Comme le note très justement E. Domenach191, Clarke est l’héritier de l’idée d’Austin selon laquelle la philosophie du langage ordinaire constitue une critique sérieuse aux prétentions épistémologiques des philosophes traditionnels. Mais cet héritage s’inscrit aussi dans un débat plus large encore. Selon Putnam192, le regain d’intérêt pour la question du réalisme au XXe siècle dans la tradition anglo-américaine a été prégnant. Le problème de la conception traditionnelle de la philosophie de la perception selon laquelle il existe un médium entre le sujet percevant et l’objet physique est réactivé.
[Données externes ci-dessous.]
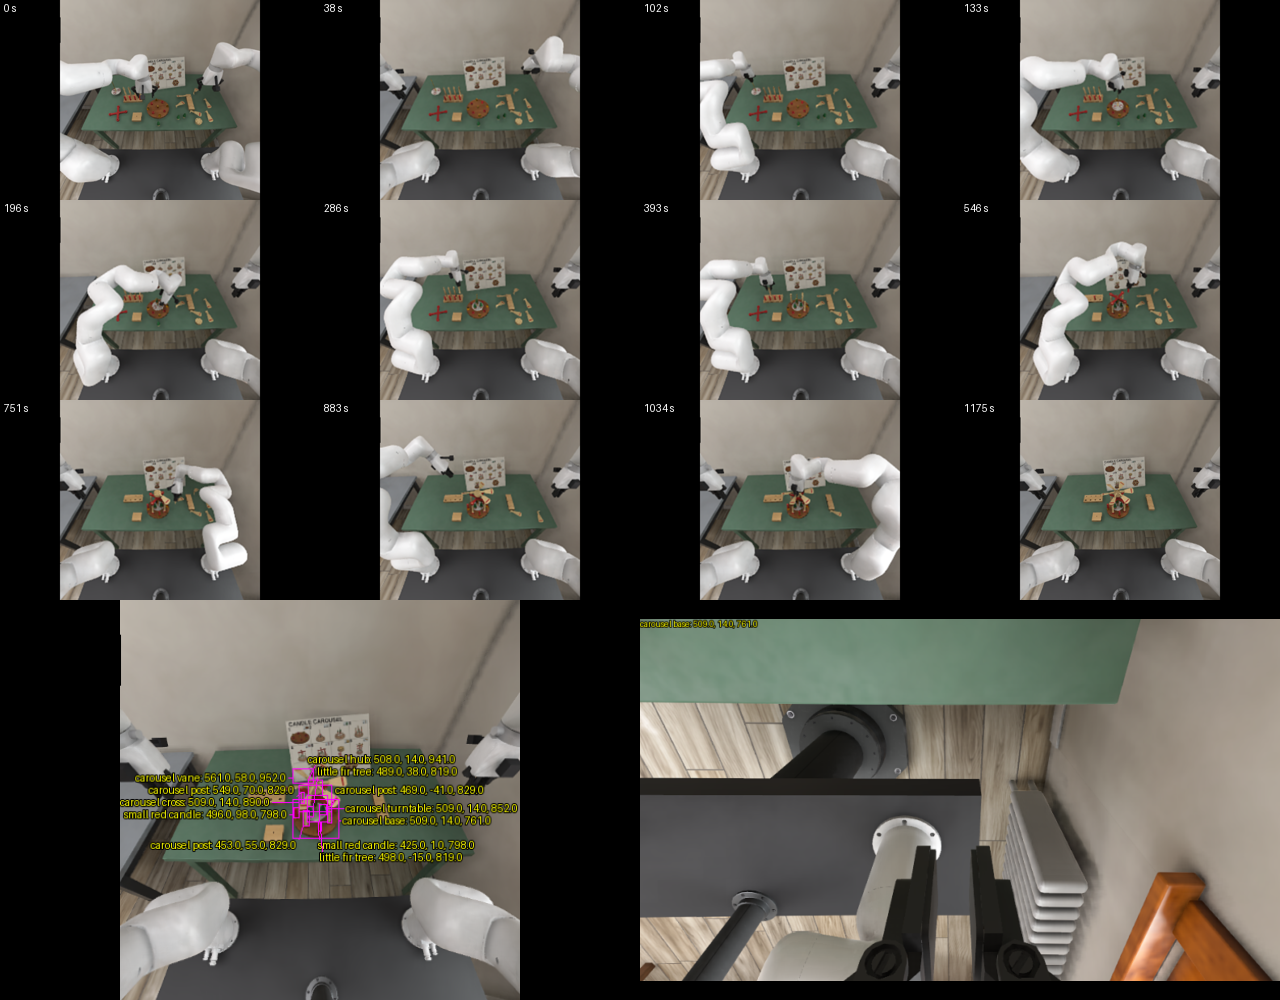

Cette conception a été l’une des cibles de la critique austinienne de la nature de la perception dans Sense and Sensibilia (1962), recueil de conférences prononcées à Oxford en 1947, puis à Berkeley en 1959. Aussi, l’interrogation clarkienne sur la validité de l’argument des sense data et sur la nature de l’investigation épistémologique traditionnelle, peut-elle s’expliquer depuis cet ancrage historique, autour des années 1950 et 1960. Elle est avant tout cette interrogation fondamentale sur ce que nous sommes conduits à affirmer sur la nature de l’expérience. Clarke reprend donc à son compte la critique austinienne selon laquelle les théoriciens des

190 T. Clarke, Ibid.

191 É. Domenach, « Scepticisme, sense data et contexte : J.L. Austin, Stanley Cavell, Thompson Clarke », Colloque sur les Sense-Data, Amiens, 13 décembre 2001.

192 Hilary Putnam, The Threeforld Cord. Mind, Body, World, New York, Columbia University Press, 1994, p. 11-13.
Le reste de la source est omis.